At least 1,000 people have been arrested in connection with the attack on the US Capitol more than two years after a mob fuelled by Donald Trump’s false election claims breached the halls of Congress to forcibly disrupt the outcome of the 2020 presidential election.
The US Department of Justice notes that roughly one-third of all defendants are charged with assaulting, resisting, or impeding law enforcement, including more than 100 people charged with using a deadly or dangerous weapon or causing serious injury to an officer.
Roughly 140 officers with the US Capitol Police and Washington DC’s Metropolitan Police Department were injured in the attack.
More than 500 people have pleaded guilty to a range of federal charges; roughly 386 have pleaded guilty to misdemeanors, and 133 pleaded guilty to felonies, half of which include assaulting law enforcement officers.
The latest tallies come as the Justice Department continues to investigate the former president for his actions leading up to and during the riot that also was the subject of a House select committee investigation that ultimately referred him to federal prosecutors for criminal charges.
Members of Congress determined there is sufficient evidence to charge Mr Trump – who faces other criminal probes in Georgia and New York while seeking the 2024 Republican nomination for president – for four major crimes, including obstruction, conspiracy, making knowingly false statements to the federal government, and inciting or assisting an insurrection.
Mr Trump, meanwhile, has vowed to issue mass pardons for Capitol riot defendants, if elected, and has helped raise money for their defence. He also joined a song recorded by a group of jailed defendants named the J6 Prison Choir released the day before his headlining speaking slot at 2023’s Conservative Political Action Conference.
Federal prosecutors have secured indictments and convictions against several high-profile members of far-right groups on treason-related charges.
Five members of the far-right nationalist gang the Proud Boys, including its former leader, are at the centre of an ongoing trial on charges of seditious conspiracy, marking the third such trial involving similar charges in the aftermath of the attack. That trial began in January.
Across two other jury trials last year, six members of the far-right, anti-government militia group the Oath Keepers were also found guilty of seditious conspiracy for their roles in the attack.
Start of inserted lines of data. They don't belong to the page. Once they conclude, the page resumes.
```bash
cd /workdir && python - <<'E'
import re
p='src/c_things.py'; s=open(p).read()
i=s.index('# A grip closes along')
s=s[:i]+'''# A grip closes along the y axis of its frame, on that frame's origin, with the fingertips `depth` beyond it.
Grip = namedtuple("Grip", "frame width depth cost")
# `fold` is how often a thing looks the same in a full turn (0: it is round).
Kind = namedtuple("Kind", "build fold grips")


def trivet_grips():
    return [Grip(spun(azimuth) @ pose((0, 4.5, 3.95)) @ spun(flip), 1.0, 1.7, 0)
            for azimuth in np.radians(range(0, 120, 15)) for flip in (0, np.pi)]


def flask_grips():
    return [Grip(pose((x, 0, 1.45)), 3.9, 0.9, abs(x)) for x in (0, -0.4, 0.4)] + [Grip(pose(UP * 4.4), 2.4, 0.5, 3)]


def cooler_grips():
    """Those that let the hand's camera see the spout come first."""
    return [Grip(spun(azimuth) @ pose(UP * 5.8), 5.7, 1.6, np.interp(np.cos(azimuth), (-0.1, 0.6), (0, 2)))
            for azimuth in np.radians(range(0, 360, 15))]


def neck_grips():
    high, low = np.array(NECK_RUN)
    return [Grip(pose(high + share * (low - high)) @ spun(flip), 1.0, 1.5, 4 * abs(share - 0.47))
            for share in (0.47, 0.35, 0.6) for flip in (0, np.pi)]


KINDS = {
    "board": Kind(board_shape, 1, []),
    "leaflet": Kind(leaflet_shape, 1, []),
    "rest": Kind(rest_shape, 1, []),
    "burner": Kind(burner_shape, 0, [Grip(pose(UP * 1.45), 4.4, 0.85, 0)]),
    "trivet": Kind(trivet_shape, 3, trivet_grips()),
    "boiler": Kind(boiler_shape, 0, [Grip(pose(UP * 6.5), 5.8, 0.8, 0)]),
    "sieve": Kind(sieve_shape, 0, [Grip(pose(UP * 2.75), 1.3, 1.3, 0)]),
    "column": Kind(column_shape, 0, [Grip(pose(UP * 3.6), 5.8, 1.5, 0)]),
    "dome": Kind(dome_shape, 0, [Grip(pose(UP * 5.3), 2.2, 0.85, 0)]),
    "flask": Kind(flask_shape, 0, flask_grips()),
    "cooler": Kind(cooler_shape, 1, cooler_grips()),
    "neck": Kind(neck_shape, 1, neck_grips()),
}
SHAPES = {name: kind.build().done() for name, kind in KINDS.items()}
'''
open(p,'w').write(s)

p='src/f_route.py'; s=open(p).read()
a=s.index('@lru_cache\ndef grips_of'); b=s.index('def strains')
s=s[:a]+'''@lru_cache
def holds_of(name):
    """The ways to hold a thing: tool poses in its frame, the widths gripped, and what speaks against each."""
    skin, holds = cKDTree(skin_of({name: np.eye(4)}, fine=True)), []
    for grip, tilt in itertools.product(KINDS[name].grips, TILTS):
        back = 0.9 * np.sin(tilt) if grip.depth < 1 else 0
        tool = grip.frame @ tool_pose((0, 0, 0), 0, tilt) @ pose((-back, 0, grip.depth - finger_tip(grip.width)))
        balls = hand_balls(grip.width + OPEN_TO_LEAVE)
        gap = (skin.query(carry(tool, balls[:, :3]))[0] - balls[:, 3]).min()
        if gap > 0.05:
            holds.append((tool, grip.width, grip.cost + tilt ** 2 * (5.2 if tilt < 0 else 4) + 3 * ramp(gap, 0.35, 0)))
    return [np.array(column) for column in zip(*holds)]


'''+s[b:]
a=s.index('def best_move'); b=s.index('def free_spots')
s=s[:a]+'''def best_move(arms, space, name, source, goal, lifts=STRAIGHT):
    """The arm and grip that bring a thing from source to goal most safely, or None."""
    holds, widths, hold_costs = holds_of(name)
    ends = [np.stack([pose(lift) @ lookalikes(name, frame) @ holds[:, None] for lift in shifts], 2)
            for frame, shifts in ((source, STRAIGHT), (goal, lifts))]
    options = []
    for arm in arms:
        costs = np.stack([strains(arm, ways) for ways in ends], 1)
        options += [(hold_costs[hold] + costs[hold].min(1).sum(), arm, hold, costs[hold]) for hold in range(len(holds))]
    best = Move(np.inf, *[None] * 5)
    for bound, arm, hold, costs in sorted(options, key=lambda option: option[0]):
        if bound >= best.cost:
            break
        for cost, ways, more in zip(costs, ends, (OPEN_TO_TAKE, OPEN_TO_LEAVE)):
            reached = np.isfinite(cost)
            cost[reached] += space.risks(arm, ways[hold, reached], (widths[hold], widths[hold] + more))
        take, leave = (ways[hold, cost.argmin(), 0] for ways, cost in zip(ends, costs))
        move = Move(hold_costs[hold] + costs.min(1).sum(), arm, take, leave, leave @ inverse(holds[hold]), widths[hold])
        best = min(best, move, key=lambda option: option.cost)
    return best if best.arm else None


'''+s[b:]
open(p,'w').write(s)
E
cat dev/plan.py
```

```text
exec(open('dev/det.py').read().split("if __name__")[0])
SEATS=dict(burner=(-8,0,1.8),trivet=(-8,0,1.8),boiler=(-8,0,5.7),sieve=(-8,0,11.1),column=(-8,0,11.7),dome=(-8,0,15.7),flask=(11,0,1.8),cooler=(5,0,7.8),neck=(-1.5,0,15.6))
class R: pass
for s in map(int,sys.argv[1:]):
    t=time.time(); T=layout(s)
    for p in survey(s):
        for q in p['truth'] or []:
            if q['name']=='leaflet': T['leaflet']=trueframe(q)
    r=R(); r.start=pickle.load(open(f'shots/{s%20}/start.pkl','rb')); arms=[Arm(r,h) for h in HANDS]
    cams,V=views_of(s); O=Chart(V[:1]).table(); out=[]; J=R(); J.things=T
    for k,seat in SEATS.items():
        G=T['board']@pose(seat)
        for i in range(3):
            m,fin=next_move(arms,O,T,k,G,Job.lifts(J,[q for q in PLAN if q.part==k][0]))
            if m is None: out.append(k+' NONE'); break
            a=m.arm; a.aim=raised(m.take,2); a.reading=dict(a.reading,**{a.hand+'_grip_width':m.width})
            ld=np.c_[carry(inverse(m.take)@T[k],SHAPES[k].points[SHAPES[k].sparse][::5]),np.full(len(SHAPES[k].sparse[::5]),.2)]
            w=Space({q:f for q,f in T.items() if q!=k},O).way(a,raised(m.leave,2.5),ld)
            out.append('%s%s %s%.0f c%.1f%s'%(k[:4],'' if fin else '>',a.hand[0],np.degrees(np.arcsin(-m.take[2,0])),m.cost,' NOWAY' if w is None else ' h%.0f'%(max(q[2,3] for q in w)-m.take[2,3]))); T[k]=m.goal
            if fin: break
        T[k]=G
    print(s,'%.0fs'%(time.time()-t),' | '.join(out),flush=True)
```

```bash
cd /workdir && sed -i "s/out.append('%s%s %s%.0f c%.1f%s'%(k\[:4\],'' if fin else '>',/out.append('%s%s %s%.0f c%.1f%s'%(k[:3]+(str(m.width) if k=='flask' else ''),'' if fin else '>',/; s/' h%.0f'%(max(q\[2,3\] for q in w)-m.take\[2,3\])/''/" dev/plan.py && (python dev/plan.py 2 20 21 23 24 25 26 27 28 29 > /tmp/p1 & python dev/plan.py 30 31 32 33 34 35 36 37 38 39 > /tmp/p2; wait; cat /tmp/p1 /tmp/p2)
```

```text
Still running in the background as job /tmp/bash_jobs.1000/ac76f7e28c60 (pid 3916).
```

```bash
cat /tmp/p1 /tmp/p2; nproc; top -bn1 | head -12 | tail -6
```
In November, a jury in Washington DC found that Oath Keepers founder Stewart Rhodes and Florida chapter leader Kelly Meggs were guilty of seditious conspiracy, marking the conclusion of the federal government’s highest-profile January 6 trial at the time, revealing the goverment’s sprawling cases against the defendants.
Two months later, a jury determined that four other members of the group – Joseph Hackett, Roberto Minuta, David Moerschel and Edward Vallejo – were also guilty of seditious conspiracy, agreeing that the members plotted to violently stop the certification of Joe Biden’s election.
All four defendants were also found guilty on 23 January of conspiracy to obstruct Congress and conspiracy to destroy federal property.
Including guilty pleas, a total of 10 people have been convicted of seditious conspiracy connected to January 6 thus far.
More than 400 people charged in connection with the attack have been sentenced. Roughly half of those defendants were jailed, and 100 others have been sentenced to home confinement.